If the nanny leaves it will because of the parking issue caused by Mr & Mrs NDN in not allowing her to park on their own driveway. This is easily resolved by them. They can relax their parking rules for their nanny. If they choose not to do that and she leaves to get another job where she doesn't have to fight with the NDN over where she's parking her car, that's their lookout not yours. Don't let them make it your fault.

Rachel0Greep · 13/06/2017 20:45

Hugs OP. You didn't do anything wrong. Have a Brew, I know you can't have Wine just now.
No advice really, but they are in the wrong, plain and simple. Mrs NDN and the Nanny sound a right pair.

I think it would be good if DH went around and spoke to them, but obviously that is a decision for yourselves.

Oldbutstillgotit · 13/06/2017 20:46

Anyone else wondering where RN will park tomorrow??

LadyPenelope67 · 13/06/2017 20:48

Mrs NDN is a selfish witch. She wasn't arsed about the parking arrangements or your inconvenience and upset until it potentially affected her! She had the opportunity to sort things and didn't take it. So now she faces losing her nanny (yeah, right...she's a manipulative wee cow as well). Boo hoo hoo.
Have some of these OP Flowers
Your thread has given a lot of pleasure to a lot of people. Be proud Grin

AyeAmarok · 13/06/2017 20:48

Oh dear. I think the nanny has totally manipulated them. Mrs NDN is being a cow too.

frogsgoladidahdidah · 13/06/2017 20:49

Old, she isn't working tomorrow (we think).

Mores the pity as I want to know where she will park next

SootSprite · 13/06/2017 20:49

They are arseholes, I hope you're not too upset by all this OP x

BoraThirch · 13/06/2017 20:50

I think you should just leave it for now and see where the nanny parks next time.

NDN is freaking out about childcare, but honestly they caused this issue by banning the nanny from parking on their drive.

Rhodiolia · 13/06/2017 20:52

That certainly escalated quickly! Shock

diddl · 13/06/2017 20:53

"as she'd honestly believed I was at work "

Well she shouldn't assume stuff, should she?

It wouldn't have been so bad her parking there if she was then available to move her car when Op wanted.

And here's a radical thought.

Put some sand on the drive, NDN's & let the nanny park there!

Kokusai · 13/06/2017 20:55

She's a total fucking bitch!

I think DH should go round and tell them THEY are he ones causing a problem by letting THEIR nanny park over OUR drive and they need to stop being such incknsiderate people and how DARE they have a go at you.

thatdearoctopus · 13/06/2017 20:55

Yes, the "I'm going to have to seriously consider whether I can continue working for you" is a direct threat. Otherwise, she'd have walked out then and there.

wheatchief · 13/06/2017 20:58

This reply has been deleted

Message withdrawn at poster's request.

thatdearoctopus · 13/06/2017 20:58

And I'm another one wondering why she couldn't have parked in front of their drive, as opposed to yours if, as far as she supposed, both of you were out and she intended to move her car before they got home?

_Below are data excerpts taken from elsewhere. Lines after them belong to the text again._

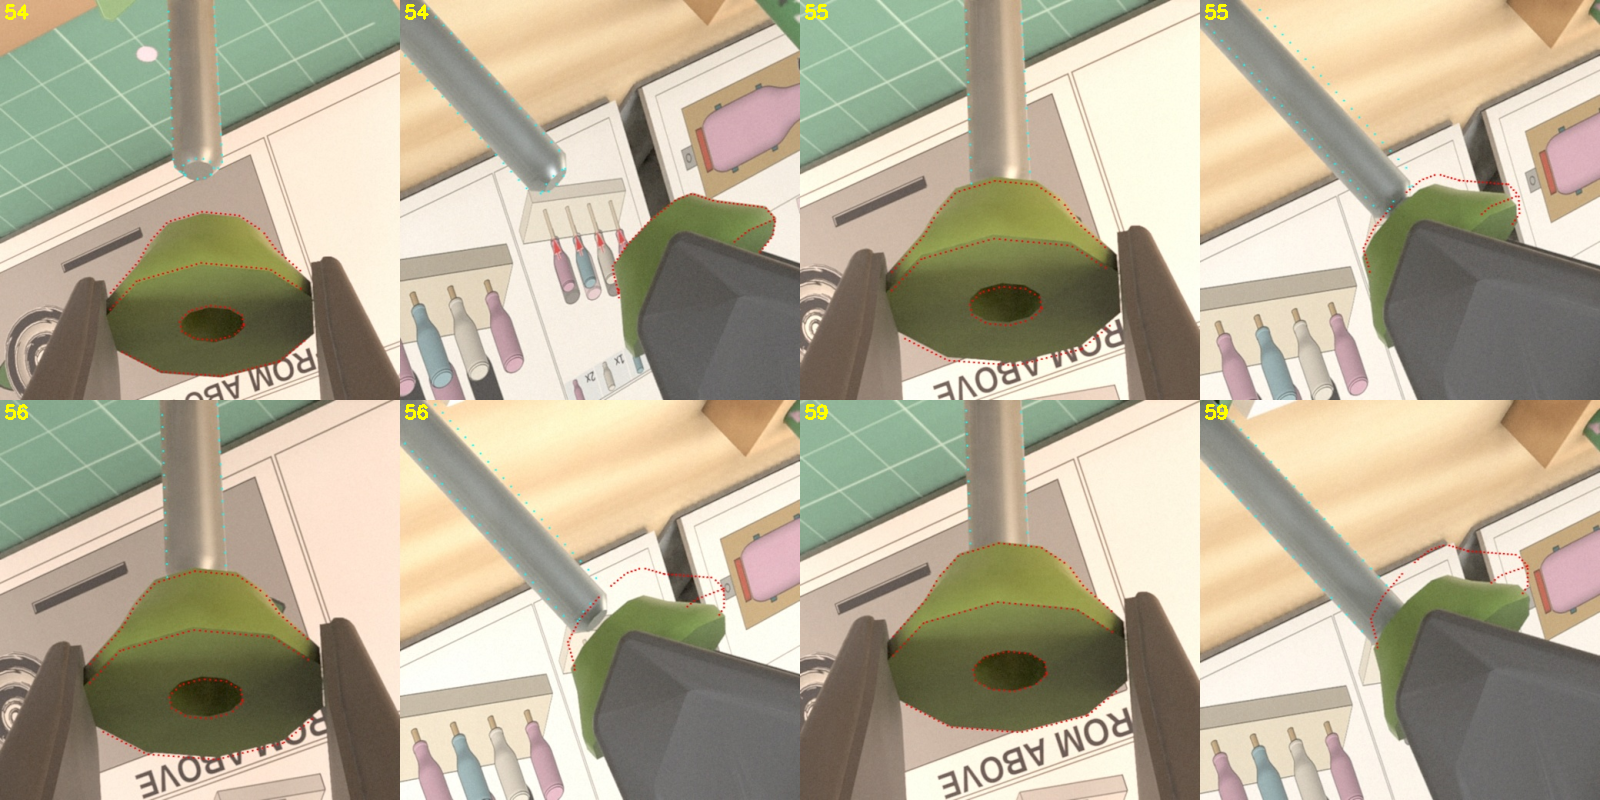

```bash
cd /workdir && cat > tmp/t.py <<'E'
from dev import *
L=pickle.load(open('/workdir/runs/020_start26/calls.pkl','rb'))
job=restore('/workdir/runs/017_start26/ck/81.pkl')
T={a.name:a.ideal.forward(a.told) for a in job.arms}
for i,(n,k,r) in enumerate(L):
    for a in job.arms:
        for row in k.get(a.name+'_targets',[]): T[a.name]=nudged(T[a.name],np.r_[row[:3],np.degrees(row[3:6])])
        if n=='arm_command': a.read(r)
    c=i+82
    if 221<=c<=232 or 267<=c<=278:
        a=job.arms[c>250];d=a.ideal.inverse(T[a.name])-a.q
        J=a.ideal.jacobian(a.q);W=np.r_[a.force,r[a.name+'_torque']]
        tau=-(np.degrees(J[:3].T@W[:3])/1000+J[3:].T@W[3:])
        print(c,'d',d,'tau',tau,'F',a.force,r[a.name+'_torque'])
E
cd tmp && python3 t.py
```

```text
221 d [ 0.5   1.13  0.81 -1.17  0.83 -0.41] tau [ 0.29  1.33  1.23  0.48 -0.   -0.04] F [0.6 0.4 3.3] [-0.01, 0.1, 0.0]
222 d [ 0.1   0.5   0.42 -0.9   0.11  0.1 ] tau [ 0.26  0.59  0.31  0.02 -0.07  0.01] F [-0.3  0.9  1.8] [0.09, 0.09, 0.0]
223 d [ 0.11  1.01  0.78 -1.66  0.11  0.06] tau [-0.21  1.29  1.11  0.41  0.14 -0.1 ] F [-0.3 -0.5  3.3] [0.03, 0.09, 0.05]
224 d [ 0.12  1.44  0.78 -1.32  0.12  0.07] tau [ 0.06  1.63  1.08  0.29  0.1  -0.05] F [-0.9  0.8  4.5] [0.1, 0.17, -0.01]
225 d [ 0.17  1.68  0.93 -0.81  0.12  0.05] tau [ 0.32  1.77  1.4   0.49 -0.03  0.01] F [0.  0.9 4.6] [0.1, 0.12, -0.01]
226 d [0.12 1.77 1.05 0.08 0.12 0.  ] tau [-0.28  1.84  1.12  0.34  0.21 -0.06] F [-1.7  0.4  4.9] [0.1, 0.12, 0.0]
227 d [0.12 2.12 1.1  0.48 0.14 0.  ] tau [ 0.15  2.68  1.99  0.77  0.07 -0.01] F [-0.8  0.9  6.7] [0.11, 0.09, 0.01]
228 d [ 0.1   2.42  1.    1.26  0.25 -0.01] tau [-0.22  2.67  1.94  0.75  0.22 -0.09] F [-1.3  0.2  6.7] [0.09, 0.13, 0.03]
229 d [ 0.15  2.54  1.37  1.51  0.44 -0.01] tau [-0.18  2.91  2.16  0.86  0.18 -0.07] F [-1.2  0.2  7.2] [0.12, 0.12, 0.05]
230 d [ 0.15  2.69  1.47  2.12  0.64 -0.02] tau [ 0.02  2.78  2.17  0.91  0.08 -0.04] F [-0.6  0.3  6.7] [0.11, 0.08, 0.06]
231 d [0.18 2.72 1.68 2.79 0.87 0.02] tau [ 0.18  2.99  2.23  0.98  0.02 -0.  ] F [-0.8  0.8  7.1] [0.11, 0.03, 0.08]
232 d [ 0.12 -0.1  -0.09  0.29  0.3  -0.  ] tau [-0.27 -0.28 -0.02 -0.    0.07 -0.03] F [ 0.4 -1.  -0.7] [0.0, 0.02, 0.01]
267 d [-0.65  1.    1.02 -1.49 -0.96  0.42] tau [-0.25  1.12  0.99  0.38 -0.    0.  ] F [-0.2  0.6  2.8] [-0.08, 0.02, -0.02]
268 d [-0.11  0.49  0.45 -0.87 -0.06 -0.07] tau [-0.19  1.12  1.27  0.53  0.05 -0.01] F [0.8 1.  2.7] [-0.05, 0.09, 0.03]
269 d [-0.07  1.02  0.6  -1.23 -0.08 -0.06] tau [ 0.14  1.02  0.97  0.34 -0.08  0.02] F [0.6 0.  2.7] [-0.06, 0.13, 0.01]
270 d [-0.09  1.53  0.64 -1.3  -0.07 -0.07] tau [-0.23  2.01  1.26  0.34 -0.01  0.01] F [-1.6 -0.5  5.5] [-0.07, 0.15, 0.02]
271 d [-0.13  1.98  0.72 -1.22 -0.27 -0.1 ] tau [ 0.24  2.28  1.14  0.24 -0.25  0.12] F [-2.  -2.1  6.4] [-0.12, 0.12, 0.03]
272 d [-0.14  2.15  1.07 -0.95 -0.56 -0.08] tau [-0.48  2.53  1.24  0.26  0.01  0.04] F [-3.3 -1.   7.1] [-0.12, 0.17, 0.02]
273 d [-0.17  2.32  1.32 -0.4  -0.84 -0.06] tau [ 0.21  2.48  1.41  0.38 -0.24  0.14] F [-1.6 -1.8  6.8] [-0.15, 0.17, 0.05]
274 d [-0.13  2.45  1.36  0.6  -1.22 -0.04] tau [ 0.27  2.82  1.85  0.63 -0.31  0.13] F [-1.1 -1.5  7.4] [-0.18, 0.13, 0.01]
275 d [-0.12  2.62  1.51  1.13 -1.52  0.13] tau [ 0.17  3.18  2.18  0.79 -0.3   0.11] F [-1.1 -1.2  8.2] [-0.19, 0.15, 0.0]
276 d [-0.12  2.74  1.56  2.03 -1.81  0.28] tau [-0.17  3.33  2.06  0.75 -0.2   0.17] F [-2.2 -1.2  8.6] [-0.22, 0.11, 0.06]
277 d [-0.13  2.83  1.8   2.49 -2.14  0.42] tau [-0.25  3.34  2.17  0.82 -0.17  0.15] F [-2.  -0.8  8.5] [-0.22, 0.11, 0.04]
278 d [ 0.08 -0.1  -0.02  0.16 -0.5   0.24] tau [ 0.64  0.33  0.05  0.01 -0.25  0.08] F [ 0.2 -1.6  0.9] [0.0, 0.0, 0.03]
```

Nothing to stop her blocking their drive in that case, was there?

notapizzaeater · 13/06/2017 20:59

When is the nanny due back - I'd be tempted to see if she parks again - if she does I'd report it yo the local Bobby

CandleWithHair · 13/06/2017 20:59

In the interests of a quiet life NDN should pay for Nanny to get whatever it is that's leaking fixed, then she can use their stupid sodding driveway like a normal person.

I feel for you OP, this is utterly ridiculous and totally unnecessary!

thatdearoctopus · 13/06/2017 21:00

I don't think there's any point whatsoever in contacting the police in this case. They look after their own, so it's highly unlikely they'll give them a bollocking.